When Advocate reporter Will Sentell wrote this story about teachers who enter the profession through alternate certification, it was followed almost immediately by a letter from the right-wing Heartland Institute think tank.
That letter, from Heartland's Joy Pullman, created a context that did not exist in the original article, equating teaching to 19th century factory-style jobs. We now live in an age where young workers "switch jobs five times in their first 10 years in the workforce, " she wrote.
But as LFT President Steve Monaghan pointed out in this rebuttal, there is a difference between professions and jobs.
"Teaching, like law, medicine and engineering, is a profession," Monaghan wrote. "We can’t believe that Pullman would make the same assertion about physicians — that the idea of switching professions 'five times in their first 10 years' is a good one. "
For too many so-called reformers, it has become an article of faith that teaching need not be a true profession or calling - that teaching is something anyone can do for a couple of years before going on to a "real" job.
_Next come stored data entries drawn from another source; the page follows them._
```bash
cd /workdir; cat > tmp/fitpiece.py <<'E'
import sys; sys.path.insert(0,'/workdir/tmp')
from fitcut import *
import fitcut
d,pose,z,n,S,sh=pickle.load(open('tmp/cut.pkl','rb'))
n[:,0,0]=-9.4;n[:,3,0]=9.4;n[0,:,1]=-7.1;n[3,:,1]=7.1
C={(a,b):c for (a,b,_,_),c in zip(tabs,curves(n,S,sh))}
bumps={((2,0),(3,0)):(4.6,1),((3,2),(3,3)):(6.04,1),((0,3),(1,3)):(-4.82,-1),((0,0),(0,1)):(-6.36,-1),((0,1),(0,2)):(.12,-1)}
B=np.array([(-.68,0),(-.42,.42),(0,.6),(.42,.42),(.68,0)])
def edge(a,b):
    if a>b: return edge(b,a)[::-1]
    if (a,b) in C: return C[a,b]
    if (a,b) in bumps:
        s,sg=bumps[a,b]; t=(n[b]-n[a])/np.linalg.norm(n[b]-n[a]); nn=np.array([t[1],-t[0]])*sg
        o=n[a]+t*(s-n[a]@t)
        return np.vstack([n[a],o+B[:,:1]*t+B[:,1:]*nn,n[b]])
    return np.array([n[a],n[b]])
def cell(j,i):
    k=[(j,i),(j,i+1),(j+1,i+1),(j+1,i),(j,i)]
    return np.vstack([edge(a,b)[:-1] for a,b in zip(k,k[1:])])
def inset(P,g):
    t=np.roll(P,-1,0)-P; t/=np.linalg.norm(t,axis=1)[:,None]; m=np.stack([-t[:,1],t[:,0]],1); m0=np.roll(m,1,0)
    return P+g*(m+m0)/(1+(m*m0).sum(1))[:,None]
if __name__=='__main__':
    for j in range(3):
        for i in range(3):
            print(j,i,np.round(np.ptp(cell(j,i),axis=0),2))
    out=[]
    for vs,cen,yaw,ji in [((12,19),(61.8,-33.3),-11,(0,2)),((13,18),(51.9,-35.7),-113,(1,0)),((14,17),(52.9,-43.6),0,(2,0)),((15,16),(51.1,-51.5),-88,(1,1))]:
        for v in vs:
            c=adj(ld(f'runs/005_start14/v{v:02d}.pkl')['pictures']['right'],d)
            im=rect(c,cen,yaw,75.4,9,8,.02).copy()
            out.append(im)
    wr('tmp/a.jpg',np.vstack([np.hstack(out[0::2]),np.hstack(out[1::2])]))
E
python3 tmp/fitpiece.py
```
All teachers really have to do, they reason, is prepare children to fill in the right bubbles on standardized tests.
That idea has been taken to cynical lengths by some politicians who see it as a way to create education systems on the cheap. No need for salary schedules, expensive health insurance coverage or pension plans as long as schools are revolving doors for idealistic young folks operating on a peace corps model.
Which should not be the point of alternative certification. As Monaghan wrote, "Of course, we appreciate the opportunities and advantages associated with making it possible for people trained in other disciplines to come into our classrooms. They can bring fresh perspectives and specialized information that can serve our students well."
Whether teachers enter our profession through traditional routes, or make a commitment to education through alternative certification later in life, they deserve the respect due to professionals.
"(W)e reject Pullman’s apparent belief that better education for children will be the outcome of a transitional teacher corps' Monaghan concluded. "Pullman’s letter is frankly insulting and does a disservice to honorable members of a most honorable and critical profession."